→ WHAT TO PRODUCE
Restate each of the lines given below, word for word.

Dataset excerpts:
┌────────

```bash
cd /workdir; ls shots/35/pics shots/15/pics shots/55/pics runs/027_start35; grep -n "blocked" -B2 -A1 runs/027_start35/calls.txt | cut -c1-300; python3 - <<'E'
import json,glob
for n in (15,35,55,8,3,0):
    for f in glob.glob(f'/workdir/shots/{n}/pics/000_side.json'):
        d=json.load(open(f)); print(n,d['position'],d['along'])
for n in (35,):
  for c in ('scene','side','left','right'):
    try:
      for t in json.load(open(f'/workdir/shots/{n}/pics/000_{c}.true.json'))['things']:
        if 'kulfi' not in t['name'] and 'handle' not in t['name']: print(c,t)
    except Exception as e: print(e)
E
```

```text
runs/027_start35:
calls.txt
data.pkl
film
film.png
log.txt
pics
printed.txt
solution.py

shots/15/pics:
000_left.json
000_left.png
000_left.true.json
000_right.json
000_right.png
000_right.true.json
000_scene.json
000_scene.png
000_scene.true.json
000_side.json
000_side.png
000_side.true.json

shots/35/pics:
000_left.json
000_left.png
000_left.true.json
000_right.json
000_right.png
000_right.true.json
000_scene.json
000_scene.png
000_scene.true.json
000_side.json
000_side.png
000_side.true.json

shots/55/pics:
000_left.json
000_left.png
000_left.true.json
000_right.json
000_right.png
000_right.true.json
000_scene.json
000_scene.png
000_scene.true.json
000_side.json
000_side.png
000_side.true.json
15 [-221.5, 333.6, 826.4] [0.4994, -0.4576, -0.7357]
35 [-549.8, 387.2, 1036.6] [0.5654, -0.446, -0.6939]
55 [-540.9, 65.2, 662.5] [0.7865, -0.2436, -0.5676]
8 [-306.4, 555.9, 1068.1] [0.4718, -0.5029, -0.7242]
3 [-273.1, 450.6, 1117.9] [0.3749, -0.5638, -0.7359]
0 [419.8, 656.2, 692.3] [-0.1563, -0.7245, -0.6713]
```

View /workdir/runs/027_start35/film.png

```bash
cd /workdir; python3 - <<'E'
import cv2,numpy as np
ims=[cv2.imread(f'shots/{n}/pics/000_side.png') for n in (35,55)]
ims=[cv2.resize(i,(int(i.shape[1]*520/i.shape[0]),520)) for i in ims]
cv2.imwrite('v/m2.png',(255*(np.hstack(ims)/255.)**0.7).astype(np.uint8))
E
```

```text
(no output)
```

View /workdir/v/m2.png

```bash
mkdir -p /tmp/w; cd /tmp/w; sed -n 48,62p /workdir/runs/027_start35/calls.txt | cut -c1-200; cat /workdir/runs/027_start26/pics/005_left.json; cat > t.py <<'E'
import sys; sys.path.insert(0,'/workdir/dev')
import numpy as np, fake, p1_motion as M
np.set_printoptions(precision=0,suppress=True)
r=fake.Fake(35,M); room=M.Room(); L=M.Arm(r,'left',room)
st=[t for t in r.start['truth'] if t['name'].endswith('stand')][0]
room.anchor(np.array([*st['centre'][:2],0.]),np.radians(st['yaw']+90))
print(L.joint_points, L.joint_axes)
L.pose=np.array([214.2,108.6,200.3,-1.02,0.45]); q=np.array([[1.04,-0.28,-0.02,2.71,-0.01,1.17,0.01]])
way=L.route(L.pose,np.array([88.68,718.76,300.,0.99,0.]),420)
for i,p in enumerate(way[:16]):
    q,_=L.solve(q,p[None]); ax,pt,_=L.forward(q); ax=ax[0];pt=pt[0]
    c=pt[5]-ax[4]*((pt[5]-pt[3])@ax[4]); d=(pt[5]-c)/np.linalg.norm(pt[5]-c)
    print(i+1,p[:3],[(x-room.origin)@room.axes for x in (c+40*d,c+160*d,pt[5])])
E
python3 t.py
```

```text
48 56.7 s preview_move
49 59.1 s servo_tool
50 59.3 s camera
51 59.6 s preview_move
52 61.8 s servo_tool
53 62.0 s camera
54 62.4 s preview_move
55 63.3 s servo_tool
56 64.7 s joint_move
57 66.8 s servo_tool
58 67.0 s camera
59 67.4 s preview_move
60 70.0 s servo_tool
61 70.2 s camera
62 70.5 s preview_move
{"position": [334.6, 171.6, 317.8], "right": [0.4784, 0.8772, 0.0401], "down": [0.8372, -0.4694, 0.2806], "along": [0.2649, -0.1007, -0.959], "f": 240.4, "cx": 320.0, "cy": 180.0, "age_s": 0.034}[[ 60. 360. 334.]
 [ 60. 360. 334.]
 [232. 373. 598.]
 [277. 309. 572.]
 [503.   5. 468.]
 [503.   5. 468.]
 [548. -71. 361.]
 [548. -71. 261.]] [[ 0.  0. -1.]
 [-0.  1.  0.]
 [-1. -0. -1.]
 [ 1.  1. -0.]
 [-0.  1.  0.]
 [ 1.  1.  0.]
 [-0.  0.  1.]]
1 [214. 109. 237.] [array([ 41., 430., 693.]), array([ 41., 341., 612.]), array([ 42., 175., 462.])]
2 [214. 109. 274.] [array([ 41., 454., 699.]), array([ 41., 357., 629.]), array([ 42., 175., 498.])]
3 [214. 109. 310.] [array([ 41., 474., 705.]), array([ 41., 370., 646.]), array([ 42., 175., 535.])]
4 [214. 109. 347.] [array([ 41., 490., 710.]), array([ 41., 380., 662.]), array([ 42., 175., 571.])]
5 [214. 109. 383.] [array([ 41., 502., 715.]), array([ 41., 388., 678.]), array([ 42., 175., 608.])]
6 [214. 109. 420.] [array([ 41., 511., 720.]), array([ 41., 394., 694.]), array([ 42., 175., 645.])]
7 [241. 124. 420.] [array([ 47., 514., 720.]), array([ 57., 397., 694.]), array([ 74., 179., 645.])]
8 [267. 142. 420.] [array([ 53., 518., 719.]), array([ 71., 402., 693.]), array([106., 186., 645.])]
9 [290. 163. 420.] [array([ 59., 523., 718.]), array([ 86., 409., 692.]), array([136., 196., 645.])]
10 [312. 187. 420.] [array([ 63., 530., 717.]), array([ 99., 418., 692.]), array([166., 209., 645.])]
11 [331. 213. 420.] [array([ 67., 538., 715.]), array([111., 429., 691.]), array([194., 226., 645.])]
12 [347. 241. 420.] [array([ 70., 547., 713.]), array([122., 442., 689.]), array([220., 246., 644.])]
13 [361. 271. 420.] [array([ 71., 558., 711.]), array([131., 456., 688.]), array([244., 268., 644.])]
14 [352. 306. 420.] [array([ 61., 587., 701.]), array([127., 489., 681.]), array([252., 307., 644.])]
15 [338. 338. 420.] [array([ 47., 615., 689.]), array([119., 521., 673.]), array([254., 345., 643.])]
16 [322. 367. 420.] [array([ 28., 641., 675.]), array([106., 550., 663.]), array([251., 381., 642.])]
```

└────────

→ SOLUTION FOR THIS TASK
```bash
cd /workdir; ls shots/35/pics shots/15/pics shots/55/pics runs/027_start35; grep -n "blocked" -B2 -A1 runs/027_start35/calls.txt | cut -c1-300; python3 - <<'E'
import json,glob
for n in (15,35,55,8,3,0):
    for f in glob.glob(f'/workdir/shots/{n}/pics/000_side.json'):
        d=json.load(open(f)); print(n,d['position'],d['along'])
for n in (35,):
  for c in ('scene','side','left','right'):
    try:
      for t in json.load(open(f'/workdir/shots/{n}/pics/000_{c}.true.json'))['things']:
        if 'kulfi' not in t['name'] and 'handle' not in t['name']: print(c,t)
    except Exception as e: print(e)
E
```

```text
runs/027_start35:
calls.txt
data.pkl
film
film.png
log.txt
pics
printed.txt
solution.py

shots/15/pics:
000_left.json
000_left.png
000_left.true.json
000_right.json
000_right.png
000_right.true.json
000_scene.json
000_scene.png
000_scene.true.json
000_side.json
000_side.png
000_side.true.json

shots/35/pics:
000_left.json
000_left.png
000_left.true.json
000_right.json
000_right.png
000_right.true.json
000_scene.json
000_scene.png
000_scene.true.json
000_side.json
000_side.png
000_side.true.json

shots/55/pics:
000_left.json
000_left.png
000_left.true.json
000_right.json
000_right.png
000_right.true.json
000_scene.json
000_scene.png
000_scene.true.json
000_side.json
000_side.png
000_side.true.json
15 [-221.5, 333.6, 826.4] [0.4994, -0.4576, -0.7357]
35 [-549.8, 387.2, 1036.6] [0.5654, -0.446, -0.6939]
55 [-540.9, 65.2, 662.5] [0.7865, -0.2436, -0.5676]
8 [-306.4, 555.9, 1068.1] [0.4718, -0.5029, -0.7242]
3 [-273.1, 450.6, 1117.9] [0.3749, -0.5638, -0.7359]
0 [419.8, 656.2, 692.3] [-0.1563, -0.7245, -0.6713]
```

View /workdir/runs/027_start35/film.png

```bash
cd /workdir; python3 - <<'E'
import cv2,numpy as np
ims=[cv2.imread(f'shots/{n}/pics/000_side.png') for n in (35,55)]
ims=[cv2.resize(i,(int(i.shape[1]*520/i.shape[0]),520)) for i in ims]
cv2.imwrite('v/m2.png',(255*(np.hstack(ims)/255.)**0.7).astype(np.uint8))
E
```

```text
(no output)
```

View /workdir/v/m2.png

```bash
mkdir -p /tmp/w; cd /tmp/w; sed -n 48,62p /workdir/runs/027_start35/calls.txt | cut -c1-200; cat /workdir/runs/027_start26/pics/005_left.json; cat > t.py <<'E'
import sys; sys.path.insert(0,'/workdir/dev')
import numpy as np, fake, p1_motion as M
np.set_printoptions(precision=0,suppress=True)
r=fake.Fake(35,M); room=M.Room(); L=M.Arm(r,'left',room)
st=[t for t in r.start['truth'] if t['name'].endswith('stand')][0]
room.anchor(np.array([*st['centre'][:2],0.]),np.radians(st['yaw']+90))
print(L.joint_points, L.joint_axes)
L.pose=np.array([214.2,108.6,200.3,-1.02,0.45]); q=np.array([[1.04,-0.28,-0.02,2.71,-0.01,1.17,0.01]])
way=L.route(L.pose,np.array([88.68,718.76,300.,0.99,0.]),420)
for i,p in enumerate(way[:16]):
    q,_=L.solve(q,p[None]); ax,pt,_=L.forward(q); ax=ax[0];pt=pt[0]
    c=pt[5]-ax[4]*((pt[5]-pt[3])@ax[4]); d=(pt[5]-c)/np.linalg.norm(pt[5]-c)
    print(i+1,p[:3],[(x-room.origin)@room.axes for x in (c+40*d,c+160*d,pt[5])])
E
python3 t.py
```

```text
48 56.7 s preview_move
49 59.1 s servo_tool
50 59.3 s camera
51 59.6 s preview_move
52 61.8 s servo_tool
53 62.0 s camera
54 62.4 s preview_move
55 63.3 s servo_tool
56 64.7 s joint_move
57 66.8 s servo_tool
58 67.0 s camera
59 67.4 s preview_move
60 70.0 s servo_tool
61 70.2 s camera
62 70.5 s preview_move
{"position": [334.6, 171.6, 317.8], "right": [0.4784, 0.8772, 0.0401], "down": [0.8372, -0.4694, 0.2806], "along": [0.2649, -0.1007, -0.959], "f": 240.4, "cx": 320.0, "cy": 180.0, "age_s": 0.034}[[ 60. 360. 334.]
 [ 60. 360. 334.]
 [232. 373. 598.]
 [277. 309. 572.]
 [503.   5. 468.]
 [503.   5. 468.]
 [548. -71. 361.]
 [548. -71. 261.]] [[ 0.  0. -1.]
 [-0.  1.  0.]
 [-1. -0. -1.]
 [ 1.  1. -0.]
 [-0.  1.  0.]
 [ 1.  1.  0.]
 [-0.  0.  1.]]
1 [214. 109. 237.] [array([ 41., 430., 693.]), array([ 41., 341., 612.]), array([ 42., 175., 462.])]
2 [214. 109. 274.] [array([ 41., 454., 699.]), array([ 41., 357., 629.]), array([ 42., 175., 498.])]
3 [214. 109. 310.] [array([ 41., 474., 705.]), array([ 41., 370., 646.]), array([ 42., 175., 535.])]
4 [214. 109. 347.] [array([ 41., 490., 710.]), array([ 41., 380., 662.]), array([ 42., 175., 571.])]
5 [214. 109. 383.] [array([ 41., 502., 715.]), array([ 41., 388., 678.]), array([ 42., 175., 608.])]
6 [214. 109. 420.] [array([ 41., 511., 720.]), array([ 41., 394., 694.]), array([ 42., 175., 645.])]
7 [241. 124. 420.] [array([ 47., 514., 720.]), array([ 57., 397., 694.]), array([ 74., 179., 645.])]
8 [267. 142. 420.] [array([ 53., 518., 719.]), array([ 71., 402., 693.]), array([106., 186., 645.])]
9 [290. 163. 420.] [array([ 59., 523., 718.]), array([ 86., 409., 692.]), array([136., 196., 645.])]
10 [312. 187. 420.] [array([ 63., 530., 717.]), array([ 99., 418., 692.]), array([166., 209., 645.])]
11 [331. 213. 420.] [array([ 67., 538., 715.]), array([111., 429., 691.]), array([194., 226., 645.])]
12 [347. 241. 420.] [array([ 70., 547., 713.]), array([122., 442., 689.]), array([220., 246., 644.])]
13 [361. 271. 420.] [array([ 71., 558., 711.]), array([131., 456., 688.]), array([244., 268., 644.])]
14 [352. 306. 420.] [array([ 61., 587., 701.]), array([127., 489., 681.]), array([252., 307., 644.])]
15 [338. 338. 420.] [array([ 47., 615., 689.]), array([119., 521., 673.]), array([254., 345., 643.])]
16 [322. 367. 420.] [array([ 28., 641., 675.]), array([106., 550., 663.]), array([251., 381., 642.])]
```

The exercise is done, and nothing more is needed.